I loved Black Sabbath, they were one of my favorite bands. Is it better to be a guy to be up onstage? Is it going to be a deficit being a woman getting up onstage? It’s weird, those things entered the picture many years later, but nonetheless that was a big part of what was happening during the ‘70s and ‘80s That really, I think, was a big changing point in my life where I really decided - although I don’t know how much you can decide at the age of 11 - but I really did decide that’s what I wanted to be. With the grass seats, maybe it’s 12 or something. It’s like six or seven thousand, I believe.

oh boy, here i go killing again

I had their records, and as a kid to see that. Even at 11, I mean, I loved Led Zeppelin, I loved the Who. I remember just my mouth was hanging open the whole time. That was Zeppelin’s first journey to the States, opening for the Who. That really did blow my mind, seeing that. Of course, I was only like 11 or 12 or something like that. How lucky was I? I didn’t even realize it at the time. As a drummer, you must feel so fortunate that you were able to see both John Bonham and Keith Moon. Your first concert is Led Zeppelin opening for the Who at the Merriweather Post Pavilion in 1969.
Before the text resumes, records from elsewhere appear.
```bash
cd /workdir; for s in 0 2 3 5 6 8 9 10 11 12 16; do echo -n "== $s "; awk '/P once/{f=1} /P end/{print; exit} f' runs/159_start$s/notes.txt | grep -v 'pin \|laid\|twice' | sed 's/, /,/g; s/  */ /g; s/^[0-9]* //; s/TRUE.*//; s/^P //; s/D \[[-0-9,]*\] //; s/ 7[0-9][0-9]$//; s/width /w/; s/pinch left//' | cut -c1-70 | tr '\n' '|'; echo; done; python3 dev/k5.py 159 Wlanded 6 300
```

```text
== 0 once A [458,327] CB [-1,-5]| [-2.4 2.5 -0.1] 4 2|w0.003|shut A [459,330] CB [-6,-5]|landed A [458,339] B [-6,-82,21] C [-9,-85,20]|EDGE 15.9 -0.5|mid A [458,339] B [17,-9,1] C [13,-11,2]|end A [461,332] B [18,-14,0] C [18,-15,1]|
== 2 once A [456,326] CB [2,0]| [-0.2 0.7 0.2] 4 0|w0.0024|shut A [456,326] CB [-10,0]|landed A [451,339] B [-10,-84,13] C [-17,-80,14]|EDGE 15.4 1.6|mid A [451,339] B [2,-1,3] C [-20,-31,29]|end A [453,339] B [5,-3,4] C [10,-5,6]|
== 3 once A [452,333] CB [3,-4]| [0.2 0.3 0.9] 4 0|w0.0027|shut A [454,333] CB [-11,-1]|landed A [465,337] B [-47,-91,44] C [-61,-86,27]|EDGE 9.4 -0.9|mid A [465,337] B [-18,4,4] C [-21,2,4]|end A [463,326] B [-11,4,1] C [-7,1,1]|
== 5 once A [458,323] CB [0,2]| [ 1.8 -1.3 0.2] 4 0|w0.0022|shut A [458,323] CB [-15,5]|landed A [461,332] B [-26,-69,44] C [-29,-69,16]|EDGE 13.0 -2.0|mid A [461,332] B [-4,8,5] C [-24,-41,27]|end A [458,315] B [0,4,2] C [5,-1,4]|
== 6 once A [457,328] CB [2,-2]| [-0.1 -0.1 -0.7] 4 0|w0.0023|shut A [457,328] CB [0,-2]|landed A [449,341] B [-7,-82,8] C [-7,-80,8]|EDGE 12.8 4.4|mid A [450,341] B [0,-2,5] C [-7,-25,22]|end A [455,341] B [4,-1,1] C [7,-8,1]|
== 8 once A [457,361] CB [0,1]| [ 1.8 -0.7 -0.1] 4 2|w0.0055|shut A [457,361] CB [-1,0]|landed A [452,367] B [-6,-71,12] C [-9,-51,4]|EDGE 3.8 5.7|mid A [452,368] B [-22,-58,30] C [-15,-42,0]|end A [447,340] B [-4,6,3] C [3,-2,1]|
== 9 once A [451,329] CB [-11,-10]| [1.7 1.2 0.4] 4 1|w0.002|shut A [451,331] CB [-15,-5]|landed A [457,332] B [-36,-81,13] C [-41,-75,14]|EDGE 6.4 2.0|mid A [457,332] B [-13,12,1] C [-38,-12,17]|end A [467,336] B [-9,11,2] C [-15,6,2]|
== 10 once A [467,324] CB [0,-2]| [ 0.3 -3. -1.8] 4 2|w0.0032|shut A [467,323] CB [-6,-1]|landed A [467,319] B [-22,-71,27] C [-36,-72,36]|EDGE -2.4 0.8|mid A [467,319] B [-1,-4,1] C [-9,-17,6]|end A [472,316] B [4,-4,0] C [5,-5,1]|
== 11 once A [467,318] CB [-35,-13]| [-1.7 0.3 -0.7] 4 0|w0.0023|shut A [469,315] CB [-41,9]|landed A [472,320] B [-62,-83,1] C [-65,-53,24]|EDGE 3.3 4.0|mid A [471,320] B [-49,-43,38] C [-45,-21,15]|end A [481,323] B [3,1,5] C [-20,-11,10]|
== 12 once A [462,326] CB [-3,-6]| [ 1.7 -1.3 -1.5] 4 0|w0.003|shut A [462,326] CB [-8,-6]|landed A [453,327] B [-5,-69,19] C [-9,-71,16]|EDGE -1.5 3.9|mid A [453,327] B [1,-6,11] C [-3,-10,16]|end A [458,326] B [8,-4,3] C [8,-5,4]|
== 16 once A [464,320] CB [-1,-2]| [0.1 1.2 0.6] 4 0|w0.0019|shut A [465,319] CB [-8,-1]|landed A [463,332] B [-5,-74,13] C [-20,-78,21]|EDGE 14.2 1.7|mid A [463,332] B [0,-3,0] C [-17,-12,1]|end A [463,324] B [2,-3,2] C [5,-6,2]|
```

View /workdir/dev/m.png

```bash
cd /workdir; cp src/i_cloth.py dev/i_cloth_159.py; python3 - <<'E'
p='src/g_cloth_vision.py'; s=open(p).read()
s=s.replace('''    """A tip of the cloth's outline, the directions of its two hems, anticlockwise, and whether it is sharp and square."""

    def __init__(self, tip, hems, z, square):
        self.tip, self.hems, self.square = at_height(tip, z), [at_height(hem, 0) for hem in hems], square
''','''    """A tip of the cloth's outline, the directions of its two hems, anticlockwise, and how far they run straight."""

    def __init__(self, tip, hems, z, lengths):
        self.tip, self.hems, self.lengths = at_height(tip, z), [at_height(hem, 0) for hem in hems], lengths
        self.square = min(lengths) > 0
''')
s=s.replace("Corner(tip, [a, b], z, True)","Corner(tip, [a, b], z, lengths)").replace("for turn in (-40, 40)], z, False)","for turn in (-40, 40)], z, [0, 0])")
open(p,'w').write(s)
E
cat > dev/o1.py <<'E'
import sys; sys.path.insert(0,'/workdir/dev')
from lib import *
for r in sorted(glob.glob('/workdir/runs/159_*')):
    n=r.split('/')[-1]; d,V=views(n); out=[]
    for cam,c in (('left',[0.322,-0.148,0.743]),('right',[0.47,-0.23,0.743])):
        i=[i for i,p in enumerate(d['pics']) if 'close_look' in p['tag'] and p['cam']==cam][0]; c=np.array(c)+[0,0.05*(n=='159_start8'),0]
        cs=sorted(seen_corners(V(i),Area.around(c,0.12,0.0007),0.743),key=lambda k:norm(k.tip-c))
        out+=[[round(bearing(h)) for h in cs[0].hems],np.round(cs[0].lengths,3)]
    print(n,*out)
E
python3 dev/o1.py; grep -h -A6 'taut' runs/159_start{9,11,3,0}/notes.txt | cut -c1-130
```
oh boy, here i go killing again

Schock shares some of her best concert tales with UCR, along with memories she accumulated as she was attending shows and meeting some of her favorite artists. The ticket stubs pile high from that point. The spunky Baltimore native was there to see the Who and Led Zeppelin at her first concert, followed by Black Sabbath as her next one. From her earliest days as a young music obsessive, she was attending concerts by almost anyone you can name from the golden era of classic rock. Drummer Gina Schock has a new book, Made in Hollywood: All Access With the Go-Go’s , which takes stock of the group's history from a fan's perspective.